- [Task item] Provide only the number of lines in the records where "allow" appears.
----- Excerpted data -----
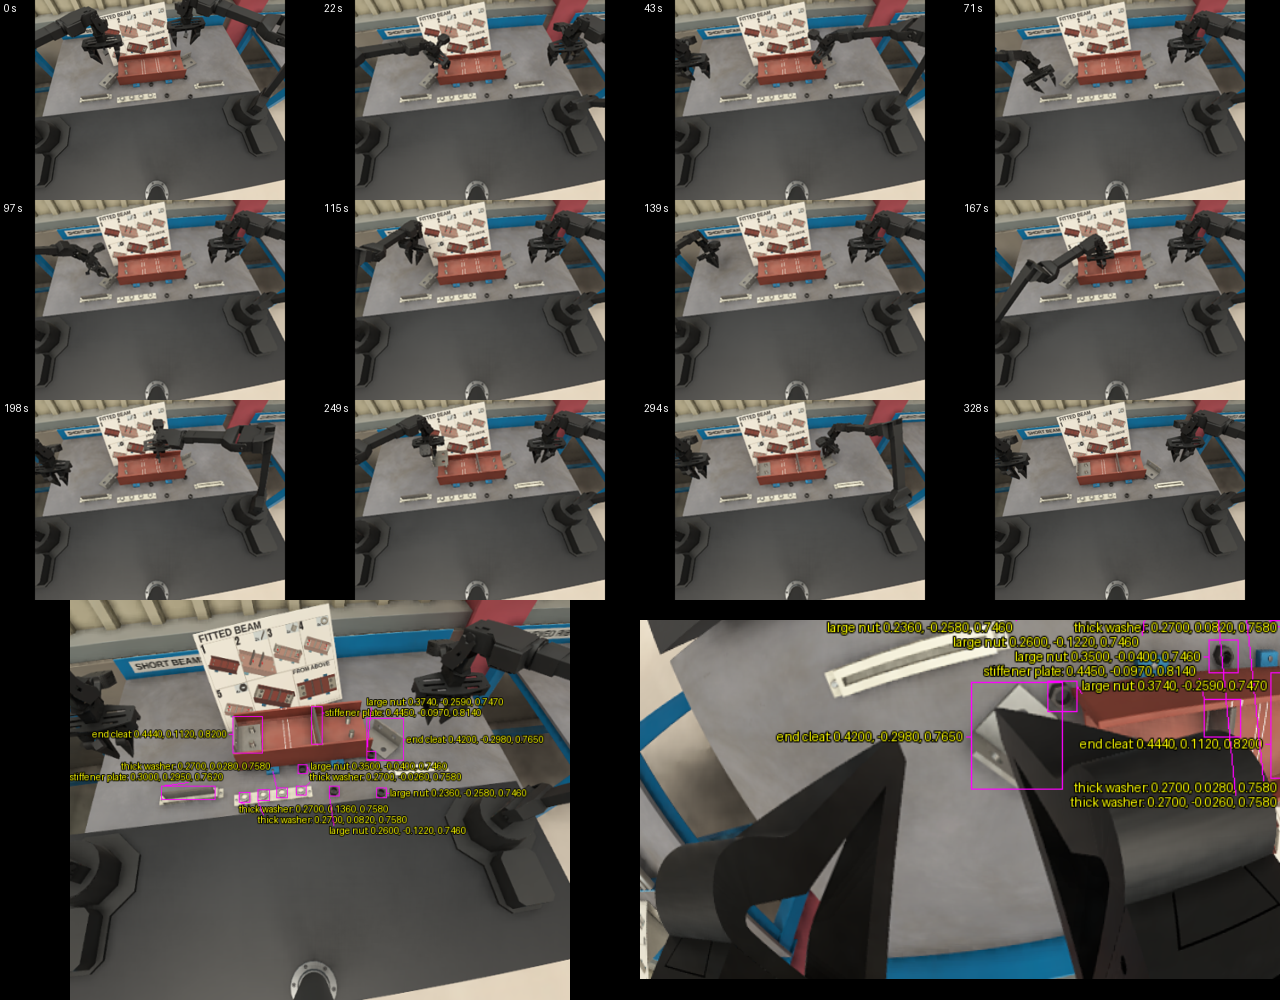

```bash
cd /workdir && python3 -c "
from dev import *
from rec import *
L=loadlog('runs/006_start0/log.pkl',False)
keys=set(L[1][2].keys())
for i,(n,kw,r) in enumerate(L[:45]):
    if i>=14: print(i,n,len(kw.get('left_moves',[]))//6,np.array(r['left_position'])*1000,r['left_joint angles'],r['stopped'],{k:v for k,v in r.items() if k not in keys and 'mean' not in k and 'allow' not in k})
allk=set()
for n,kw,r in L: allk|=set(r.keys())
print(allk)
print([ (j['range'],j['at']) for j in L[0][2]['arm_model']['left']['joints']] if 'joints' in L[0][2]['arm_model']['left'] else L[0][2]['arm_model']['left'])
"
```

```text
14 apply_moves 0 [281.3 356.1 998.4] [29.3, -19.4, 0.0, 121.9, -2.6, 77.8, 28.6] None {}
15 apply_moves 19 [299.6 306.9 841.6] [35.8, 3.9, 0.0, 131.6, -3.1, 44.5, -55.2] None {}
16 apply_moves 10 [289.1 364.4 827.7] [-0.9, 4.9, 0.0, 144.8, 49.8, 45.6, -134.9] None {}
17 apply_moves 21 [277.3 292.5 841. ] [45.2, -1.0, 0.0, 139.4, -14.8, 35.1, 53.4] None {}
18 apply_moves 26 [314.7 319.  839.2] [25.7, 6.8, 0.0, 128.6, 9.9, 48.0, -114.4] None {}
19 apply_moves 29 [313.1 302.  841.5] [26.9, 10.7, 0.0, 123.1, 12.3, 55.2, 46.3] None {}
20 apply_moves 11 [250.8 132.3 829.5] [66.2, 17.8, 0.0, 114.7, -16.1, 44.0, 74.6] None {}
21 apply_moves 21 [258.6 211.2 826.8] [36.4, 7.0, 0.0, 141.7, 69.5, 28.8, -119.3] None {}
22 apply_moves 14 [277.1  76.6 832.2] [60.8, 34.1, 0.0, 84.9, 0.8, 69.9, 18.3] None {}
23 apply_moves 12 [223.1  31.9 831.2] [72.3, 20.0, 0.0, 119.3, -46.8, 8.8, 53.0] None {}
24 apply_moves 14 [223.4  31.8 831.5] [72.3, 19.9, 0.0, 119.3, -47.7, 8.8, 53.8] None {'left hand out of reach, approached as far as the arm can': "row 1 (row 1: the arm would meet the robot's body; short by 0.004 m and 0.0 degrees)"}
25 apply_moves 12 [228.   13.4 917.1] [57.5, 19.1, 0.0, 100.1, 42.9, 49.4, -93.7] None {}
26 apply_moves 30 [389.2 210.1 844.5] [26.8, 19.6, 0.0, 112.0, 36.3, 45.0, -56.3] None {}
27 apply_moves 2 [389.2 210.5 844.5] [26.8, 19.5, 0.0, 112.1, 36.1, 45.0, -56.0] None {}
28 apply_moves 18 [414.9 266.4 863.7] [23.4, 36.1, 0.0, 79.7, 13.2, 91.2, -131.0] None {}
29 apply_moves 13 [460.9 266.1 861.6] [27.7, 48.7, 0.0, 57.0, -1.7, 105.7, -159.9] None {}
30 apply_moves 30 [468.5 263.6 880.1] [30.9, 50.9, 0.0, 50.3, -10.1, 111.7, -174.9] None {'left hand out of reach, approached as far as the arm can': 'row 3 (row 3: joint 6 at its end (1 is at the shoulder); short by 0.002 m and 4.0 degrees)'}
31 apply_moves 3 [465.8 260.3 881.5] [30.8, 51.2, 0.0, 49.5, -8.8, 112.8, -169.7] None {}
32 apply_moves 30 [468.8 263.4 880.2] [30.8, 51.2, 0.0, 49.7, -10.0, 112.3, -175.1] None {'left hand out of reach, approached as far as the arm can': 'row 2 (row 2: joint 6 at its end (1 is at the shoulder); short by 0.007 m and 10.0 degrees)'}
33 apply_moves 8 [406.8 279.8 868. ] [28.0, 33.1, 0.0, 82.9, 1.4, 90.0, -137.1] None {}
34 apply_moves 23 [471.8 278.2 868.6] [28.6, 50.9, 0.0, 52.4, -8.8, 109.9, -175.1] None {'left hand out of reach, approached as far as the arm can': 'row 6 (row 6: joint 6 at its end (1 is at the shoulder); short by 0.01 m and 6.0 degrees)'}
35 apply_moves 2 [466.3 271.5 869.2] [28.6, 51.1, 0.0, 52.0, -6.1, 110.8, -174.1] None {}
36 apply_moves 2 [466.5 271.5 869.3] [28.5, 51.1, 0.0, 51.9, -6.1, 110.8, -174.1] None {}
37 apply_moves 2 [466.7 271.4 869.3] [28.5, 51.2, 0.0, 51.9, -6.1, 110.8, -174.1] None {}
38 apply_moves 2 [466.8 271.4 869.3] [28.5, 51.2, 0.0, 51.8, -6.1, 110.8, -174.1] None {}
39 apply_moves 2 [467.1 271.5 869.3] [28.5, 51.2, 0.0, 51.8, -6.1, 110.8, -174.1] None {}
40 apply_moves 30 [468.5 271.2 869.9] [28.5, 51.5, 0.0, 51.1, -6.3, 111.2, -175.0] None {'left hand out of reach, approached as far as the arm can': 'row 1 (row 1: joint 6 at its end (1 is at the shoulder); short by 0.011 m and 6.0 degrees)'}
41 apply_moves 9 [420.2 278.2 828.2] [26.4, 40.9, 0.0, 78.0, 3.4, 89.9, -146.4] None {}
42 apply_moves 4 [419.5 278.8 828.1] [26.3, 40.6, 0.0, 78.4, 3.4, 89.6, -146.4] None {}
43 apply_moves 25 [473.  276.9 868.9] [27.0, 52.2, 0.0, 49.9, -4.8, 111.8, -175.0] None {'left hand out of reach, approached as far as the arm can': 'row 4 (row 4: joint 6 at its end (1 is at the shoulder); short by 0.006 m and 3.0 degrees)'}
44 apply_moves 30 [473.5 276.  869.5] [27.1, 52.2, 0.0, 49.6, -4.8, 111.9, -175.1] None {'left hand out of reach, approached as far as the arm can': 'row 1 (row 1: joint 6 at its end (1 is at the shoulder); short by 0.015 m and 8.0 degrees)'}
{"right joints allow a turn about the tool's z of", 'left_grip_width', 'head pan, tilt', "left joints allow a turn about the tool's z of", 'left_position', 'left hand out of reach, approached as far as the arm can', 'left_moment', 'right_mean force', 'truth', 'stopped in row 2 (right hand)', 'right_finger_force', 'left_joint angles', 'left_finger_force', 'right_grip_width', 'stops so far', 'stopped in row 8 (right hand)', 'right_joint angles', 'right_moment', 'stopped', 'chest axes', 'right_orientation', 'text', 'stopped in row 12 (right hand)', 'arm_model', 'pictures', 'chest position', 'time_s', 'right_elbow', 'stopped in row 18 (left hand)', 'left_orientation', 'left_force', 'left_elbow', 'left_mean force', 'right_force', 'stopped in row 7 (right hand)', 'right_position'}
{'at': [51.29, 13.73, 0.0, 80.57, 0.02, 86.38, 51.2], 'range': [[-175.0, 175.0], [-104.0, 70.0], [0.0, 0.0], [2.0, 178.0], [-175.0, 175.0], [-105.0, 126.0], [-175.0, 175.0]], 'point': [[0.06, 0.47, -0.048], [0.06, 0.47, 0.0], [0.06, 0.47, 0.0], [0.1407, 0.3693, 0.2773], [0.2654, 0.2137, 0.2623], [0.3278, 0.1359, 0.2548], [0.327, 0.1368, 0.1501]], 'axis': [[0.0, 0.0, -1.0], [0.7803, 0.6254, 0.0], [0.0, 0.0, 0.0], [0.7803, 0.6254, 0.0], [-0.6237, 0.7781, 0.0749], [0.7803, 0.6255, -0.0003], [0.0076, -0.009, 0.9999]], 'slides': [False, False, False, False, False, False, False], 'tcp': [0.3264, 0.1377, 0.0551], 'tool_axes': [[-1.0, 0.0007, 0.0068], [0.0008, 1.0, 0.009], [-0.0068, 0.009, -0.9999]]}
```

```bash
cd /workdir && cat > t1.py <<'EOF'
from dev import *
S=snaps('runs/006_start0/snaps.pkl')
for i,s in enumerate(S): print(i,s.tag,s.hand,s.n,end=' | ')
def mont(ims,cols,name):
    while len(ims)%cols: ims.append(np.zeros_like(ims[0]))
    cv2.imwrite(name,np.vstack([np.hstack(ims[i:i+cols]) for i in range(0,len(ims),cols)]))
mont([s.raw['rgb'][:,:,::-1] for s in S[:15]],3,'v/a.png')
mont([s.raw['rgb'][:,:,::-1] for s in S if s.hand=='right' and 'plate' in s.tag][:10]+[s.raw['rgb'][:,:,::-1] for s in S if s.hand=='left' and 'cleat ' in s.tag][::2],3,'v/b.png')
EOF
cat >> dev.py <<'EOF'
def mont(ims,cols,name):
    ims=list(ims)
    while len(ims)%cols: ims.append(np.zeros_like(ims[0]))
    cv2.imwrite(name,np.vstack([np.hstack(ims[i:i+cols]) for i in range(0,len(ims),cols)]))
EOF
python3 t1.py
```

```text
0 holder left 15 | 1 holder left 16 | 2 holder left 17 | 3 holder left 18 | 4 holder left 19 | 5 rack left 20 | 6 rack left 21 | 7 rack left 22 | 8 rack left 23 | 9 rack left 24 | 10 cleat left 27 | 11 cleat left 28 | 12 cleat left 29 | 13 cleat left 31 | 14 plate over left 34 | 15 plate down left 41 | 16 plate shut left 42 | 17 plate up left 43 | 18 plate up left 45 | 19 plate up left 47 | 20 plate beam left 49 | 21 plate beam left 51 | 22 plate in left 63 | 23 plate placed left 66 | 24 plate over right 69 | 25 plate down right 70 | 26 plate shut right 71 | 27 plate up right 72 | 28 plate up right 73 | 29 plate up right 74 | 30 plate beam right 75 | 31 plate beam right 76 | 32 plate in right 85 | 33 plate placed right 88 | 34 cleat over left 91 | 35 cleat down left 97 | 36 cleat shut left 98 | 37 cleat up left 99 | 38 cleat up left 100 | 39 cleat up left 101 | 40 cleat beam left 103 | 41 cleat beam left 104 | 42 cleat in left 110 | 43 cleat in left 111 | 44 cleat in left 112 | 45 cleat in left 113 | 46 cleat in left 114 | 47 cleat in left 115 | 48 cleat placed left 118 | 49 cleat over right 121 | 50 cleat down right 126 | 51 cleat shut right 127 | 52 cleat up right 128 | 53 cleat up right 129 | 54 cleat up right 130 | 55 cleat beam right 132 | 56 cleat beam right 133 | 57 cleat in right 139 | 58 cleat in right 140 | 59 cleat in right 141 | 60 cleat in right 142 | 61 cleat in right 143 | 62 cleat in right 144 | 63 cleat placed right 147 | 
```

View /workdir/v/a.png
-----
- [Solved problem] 2